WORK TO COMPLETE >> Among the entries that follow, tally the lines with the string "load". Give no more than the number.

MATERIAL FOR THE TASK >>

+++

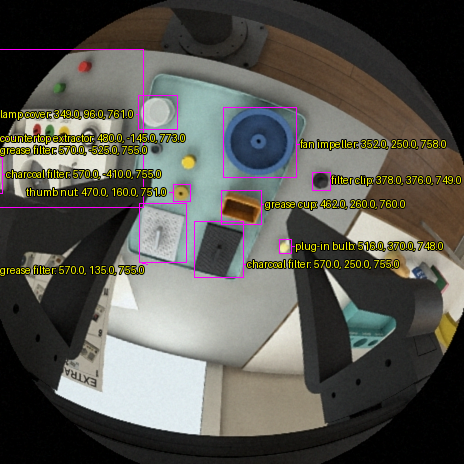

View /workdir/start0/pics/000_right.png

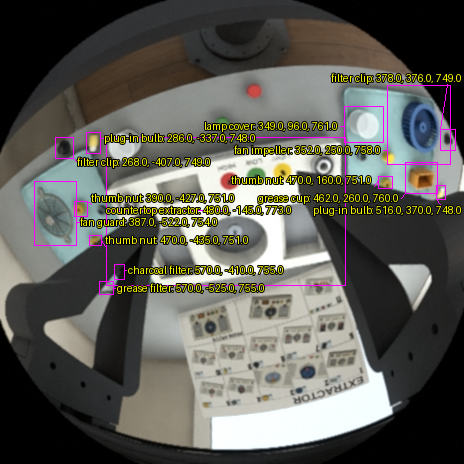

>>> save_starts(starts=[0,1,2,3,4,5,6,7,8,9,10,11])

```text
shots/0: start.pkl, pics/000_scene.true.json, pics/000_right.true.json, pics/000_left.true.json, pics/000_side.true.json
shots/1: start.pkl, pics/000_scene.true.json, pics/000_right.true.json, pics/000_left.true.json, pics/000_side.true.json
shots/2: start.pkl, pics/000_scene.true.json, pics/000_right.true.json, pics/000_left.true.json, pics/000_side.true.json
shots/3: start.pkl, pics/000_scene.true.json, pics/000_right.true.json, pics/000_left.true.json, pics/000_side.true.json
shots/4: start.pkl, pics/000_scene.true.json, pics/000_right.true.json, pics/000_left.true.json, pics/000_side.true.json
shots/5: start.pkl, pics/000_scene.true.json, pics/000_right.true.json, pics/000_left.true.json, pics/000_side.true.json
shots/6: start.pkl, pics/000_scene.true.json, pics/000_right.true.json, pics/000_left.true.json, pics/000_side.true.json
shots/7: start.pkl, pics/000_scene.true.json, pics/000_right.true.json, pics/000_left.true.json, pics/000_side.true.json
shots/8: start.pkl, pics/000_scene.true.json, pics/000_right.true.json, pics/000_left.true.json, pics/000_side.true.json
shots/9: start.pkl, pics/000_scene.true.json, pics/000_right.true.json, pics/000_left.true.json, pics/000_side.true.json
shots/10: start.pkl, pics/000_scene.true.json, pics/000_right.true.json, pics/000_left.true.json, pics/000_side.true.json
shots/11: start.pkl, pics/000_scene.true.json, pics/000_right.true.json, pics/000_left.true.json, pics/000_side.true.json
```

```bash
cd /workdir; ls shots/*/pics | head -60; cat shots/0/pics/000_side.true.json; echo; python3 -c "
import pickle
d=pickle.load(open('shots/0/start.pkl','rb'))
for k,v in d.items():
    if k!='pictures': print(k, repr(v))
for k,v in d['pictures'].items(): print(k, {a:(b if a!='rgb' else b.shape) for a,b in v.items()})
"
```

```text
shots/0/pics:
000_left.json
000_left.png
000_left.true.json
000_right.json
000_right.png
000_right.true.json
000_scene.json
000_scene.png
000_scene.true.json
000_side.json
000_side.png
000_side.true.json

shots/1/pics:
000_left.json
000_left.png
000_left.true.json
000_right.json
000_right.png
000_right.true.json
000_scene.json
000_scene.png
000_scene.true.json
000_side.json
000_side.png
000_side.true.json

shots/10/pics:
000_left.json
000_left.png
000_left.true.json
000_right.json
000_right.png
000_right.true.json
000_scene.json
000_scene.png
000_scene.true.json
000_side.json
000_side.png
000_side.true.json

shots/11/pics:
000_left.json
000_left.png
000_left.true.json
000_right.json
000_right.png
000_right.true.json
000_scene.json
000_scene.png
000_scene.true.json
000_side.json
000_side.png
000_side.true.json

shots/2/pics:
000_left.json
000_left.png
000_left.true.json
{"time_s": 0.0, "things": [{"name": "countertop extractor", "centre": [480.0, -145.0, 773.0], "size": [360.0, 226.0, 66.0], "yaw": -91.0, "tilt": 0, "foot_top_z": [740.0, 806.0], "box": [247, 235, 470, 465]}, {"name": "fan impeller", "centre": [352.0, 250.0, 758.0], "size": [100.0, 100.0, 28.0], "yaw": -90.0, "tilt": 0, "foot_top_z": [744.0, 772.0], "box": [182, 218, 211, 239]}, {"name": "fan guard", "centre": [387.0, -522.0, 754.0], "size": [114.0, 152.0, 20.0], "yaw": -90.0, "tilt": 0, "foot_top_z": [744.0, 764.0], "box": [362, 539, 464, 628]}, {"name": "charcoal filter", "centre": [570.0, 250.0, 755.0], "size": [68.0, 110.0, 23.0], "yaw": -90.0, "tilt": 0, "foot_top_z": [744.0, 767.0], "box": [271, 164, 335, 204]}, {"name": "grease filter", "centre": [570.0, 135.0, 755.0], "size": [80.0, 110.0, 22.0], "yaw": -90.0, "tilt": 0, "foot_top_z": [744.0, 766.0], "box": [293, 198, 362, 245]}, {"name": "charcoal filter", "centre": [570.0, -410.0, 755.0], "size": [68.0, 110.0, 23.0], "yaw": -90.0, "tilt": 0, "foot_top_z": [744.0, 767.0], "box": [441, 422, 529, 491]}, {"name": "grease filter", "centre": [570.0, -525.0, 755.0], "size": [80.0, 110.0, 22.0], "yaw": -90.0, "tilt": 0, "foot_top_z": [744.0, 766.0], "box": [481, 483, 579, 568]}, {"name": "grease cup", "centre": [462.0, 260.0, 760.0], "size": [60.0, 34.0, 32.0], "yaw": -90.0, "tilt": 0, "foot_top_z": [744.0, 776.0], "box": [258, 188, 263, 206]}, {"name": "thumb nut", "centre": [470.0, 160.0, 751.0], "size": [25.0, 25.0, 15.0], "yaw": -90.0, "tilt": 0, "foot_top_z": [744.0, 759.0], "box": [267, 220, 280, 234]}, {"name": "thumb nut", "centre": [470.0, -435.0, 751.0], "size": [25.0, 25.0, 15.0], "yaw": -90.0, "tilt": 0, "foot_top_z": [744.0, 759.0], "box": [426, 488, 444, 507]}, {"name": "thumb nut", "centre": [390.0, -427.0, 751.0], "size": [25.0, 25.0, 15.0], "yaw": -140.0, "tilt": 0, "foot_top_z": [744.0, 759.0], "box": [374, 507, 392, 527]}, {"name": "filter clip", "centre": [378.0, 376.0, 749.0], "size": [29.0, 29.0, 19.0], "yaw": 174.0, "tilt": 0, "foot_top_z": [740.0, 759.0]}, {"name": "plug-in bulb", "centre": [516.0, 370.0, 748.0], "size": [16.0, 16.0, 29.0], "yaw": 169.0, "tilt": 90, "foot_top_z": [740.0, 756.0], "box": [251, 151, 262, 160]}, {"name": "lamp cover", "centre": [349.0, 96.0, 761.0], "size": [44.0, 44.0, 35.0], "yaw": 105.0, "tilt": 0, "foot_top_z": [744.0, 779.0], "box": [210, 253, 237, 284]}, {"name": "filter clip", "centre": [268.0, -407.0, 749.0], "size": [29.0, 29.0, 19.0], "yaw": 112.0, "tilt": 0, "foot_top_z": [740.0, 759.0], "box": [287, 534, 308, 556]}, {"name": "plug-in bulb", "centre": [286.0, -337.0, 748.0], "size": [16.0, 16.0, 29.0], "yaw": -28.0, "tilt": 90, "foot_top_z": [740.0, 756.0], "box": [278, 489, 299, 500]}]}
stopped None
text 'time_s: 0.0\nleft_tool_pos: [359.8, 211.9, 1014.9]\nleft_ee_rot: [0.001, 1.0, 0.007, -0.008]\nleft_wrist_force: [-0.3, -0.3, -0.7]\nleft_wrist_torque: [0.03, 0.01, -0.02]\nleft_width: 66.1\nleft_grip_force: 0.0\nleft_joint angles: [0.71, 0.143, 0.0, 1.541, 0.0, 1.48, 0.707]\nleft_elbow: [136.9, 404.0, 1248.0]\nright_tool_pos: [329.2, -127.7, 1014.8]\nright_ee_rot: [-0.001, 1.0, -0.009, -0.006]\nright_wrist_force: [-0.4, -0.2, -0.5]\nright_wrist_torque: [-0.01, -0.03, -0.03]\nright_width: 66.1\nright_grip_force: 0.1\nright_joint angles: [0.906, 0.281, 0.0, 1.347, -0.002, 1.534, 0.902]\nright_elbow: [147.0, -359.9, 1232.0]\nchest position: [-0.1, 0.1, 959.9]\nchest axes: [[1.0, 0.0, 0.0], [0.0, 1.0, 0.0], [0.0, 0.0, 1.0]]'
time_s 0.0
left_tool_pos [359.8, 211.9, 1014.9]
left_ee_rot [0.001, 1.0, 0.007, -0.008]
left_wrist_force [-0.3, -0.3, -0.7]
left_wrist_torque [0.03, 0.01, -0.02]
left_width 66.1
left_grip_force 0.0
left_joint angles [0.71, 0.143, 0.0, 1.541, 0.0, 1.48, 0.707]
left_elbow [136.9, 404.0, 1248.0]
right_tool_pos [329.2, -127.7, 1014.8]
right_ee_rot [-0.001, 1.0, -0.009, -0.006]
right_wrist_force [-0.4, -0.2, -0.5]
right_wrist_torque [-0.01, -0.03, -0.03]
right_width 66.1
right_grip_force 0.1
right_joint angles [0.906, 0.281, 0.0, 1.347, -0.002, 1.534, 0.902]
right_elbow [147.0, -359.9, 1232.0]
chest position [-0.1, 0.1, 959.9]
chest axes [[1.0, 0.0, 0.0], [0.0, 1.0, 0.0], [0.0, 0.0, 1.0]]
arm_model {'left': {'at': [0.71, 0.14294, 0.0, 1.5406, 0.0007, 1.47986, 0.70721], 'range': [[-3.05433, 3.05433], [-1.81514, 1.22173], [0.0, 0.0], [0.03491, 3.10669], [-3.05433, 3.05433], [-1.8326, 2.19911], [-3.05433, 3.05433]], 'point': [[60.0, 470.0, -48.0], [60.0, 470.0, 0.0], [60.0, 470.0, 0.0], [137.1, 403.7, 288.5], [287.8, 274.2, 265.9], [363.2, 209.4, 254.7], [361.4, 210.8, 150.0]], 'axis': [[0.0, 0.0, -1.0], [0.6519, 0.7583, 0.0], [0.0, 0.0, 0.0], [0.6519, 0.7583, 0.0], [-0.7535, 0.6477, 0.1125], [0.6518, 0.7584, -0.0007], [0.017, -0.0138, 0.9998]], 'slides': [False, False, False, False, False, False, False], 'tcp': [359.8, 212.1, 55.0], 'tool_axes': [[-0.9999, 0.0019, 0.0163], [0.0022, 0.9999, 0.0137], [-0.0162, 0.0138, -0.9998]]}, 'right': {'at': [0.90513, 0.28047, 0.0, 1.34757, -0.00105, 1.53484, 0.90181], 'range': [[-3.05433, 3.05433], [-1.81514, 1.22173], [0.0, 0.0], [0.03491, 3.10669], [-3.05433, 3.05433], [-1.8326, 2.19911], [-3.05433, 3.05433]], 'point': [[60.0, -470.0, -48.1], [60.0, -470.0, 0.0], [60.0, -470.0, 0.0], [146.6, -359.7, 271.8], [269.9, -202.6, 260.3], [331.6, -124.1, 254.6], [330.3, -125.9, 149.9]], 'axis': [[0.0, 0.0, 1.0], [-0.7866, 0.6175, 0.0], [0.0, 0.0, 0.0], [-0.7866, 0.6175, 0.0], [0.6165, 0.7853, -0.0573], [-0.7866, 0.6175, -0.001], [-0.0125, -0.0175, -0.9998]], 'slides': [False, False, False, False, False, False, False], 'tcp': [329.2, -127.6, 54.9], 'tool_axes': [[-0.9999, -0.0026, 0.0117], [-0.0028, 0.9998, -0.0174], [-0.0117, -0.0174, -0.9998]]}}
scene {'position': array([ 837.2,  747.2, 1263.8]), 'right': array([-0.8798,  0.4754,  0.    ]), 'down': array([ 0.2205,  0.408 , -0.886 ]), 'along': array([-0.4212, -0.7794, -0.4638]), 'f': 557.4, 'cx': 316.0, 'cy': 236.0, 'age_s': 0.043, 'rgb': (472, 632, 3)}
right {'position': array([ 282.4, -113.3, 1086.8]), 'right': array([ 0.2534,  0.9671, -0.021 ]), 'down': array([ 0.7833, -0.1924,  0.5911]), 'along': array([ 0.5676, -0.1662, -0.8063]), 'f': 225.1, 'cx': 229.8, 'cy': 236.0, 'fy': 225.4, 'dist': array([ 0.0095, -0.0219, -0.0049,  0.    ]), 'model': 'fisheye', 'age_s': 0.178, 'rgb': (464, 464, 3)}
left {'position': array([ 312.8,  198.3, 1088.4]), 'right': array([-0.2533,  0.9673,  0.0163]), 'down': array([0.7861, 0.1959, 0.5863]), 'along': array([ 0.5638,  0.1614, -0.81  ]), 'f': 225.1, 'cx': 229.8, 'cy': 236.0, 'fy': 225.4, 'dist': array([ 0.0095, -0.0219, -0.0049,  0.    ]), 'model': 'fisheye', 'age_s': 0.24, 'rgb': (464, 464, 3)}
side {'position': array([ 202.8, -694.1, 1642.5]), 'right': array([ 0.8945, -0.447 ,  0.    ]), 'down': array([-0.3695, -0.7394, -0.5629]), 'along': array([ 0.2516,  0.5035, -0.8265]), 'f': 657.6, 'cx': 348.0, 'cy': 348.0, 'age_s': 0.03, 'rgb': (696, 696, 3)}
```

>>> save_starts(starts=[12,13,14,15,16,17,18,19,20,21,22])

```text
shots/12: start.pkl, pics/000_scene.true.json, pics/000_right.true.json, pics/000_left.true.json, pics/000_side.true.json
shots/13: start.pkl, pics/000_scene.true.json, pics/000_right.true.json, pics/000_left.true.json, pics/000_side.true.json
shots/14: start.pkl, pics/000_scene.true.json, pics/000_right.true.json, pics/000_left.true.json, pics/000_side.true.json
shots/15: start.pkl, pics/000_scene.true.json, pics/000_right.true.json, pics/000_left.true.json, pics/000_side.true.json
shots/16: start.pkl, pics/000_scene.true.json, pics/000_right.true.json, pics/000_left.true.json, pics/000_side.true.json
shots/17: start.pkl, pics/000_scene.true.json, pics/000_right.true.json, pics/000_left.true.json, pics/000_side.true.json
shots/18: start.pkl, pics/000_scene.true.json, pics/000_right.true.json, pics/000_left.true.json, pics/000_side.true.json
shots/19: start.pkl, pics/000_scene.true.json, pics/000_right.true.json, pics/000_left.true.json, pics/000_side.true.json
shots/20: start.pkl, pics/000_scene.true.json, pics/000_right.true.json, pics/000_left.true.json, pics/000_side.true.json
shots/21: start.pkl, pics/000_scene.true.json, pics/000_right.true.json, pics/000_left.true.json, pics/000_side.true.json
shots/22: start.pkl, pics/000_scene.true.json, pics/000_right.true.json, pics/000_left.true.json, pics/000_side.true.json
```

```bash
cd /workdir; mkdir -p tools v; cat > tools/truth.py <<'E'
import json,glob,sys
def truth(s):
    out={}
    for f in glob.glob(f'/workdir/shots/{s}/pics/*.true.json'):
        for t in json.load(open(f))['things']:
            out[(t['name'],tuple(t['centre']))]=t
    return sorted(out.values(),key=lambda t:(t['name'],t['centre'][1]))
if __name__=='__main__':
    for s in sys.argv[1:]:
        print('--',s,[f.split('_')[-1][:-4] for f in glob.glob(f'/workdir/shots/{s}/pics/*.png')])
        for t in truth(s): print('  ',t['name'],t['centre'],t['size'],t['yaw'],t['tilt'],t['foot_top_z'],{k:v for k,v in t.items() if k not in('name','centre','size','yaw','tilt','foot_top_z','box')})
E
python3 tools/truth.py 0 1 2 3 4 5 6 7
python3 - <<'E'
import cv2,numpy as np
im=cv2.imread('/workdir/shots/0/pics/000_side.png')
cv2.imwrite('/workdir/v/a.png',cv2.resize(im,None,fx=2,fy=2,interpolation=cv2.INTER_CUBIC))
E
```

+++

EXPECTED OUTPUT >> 2